Elle réserva un jour une surprise à ses invités en les mettant au défi de pouvoir ou vouloir découper le plat suivant : la belle rousse elle même, nue et entourée d’une garniture de persil sur un plateau d’argent porté par 4 laquais ! Pari gagné ! ... La même Cora Pearl, après avoir ruiné quelques amants célèbres, dut vendre son château de Beauséjour en 1885 et finit même dans la misère et l’oubli ; à tel point que le jour de ses obsèques son cercueil ne fut suivi que par 3 hommes un anglais venu par devoir et un espagnol fidèle sans doute à des souvenirs particuliers et enfin un illustre inconnu un curieux ou un oisif.

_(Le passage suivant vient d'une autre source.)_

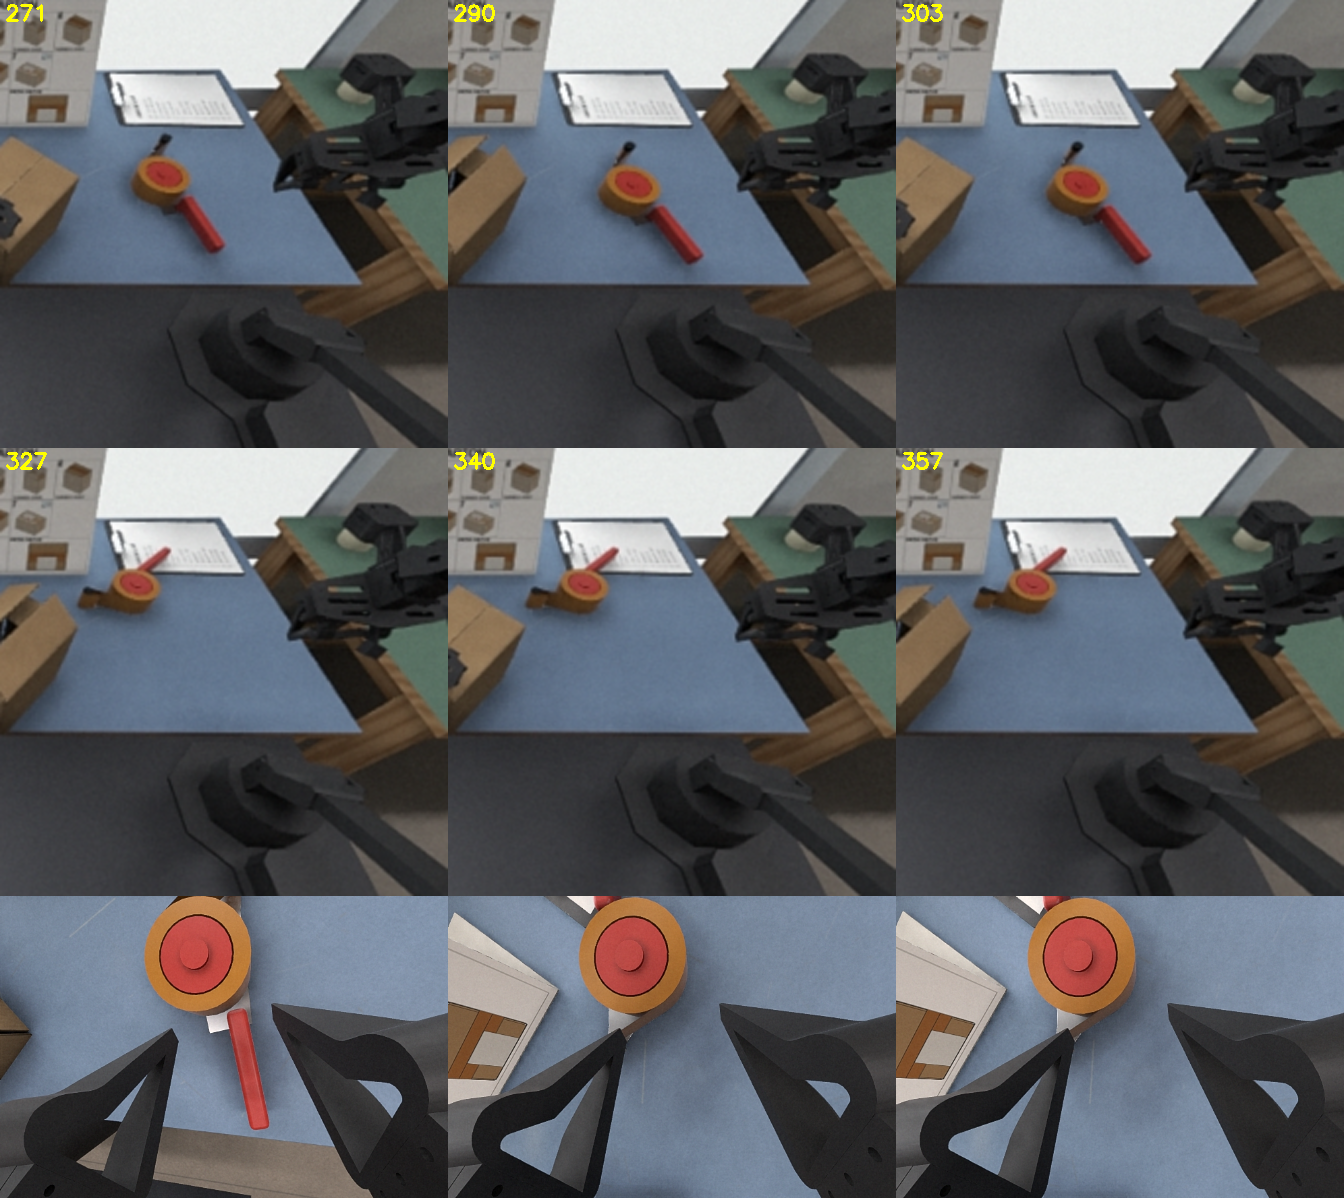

Cora Pearl de son vrai nom Emma Cruch acheta ce château en 1875 et le revendit en 1885. Elle a fait graver sur une pierre du perron un vers de l’Eneïde « Parcere subjectis et debellare superbos » (Pitié pour les humbles et guerres aux orgueilleux).

Cette devise avait été gravée en arc de cercle et au milieu de cet arc avait été gravé une tête de cheval.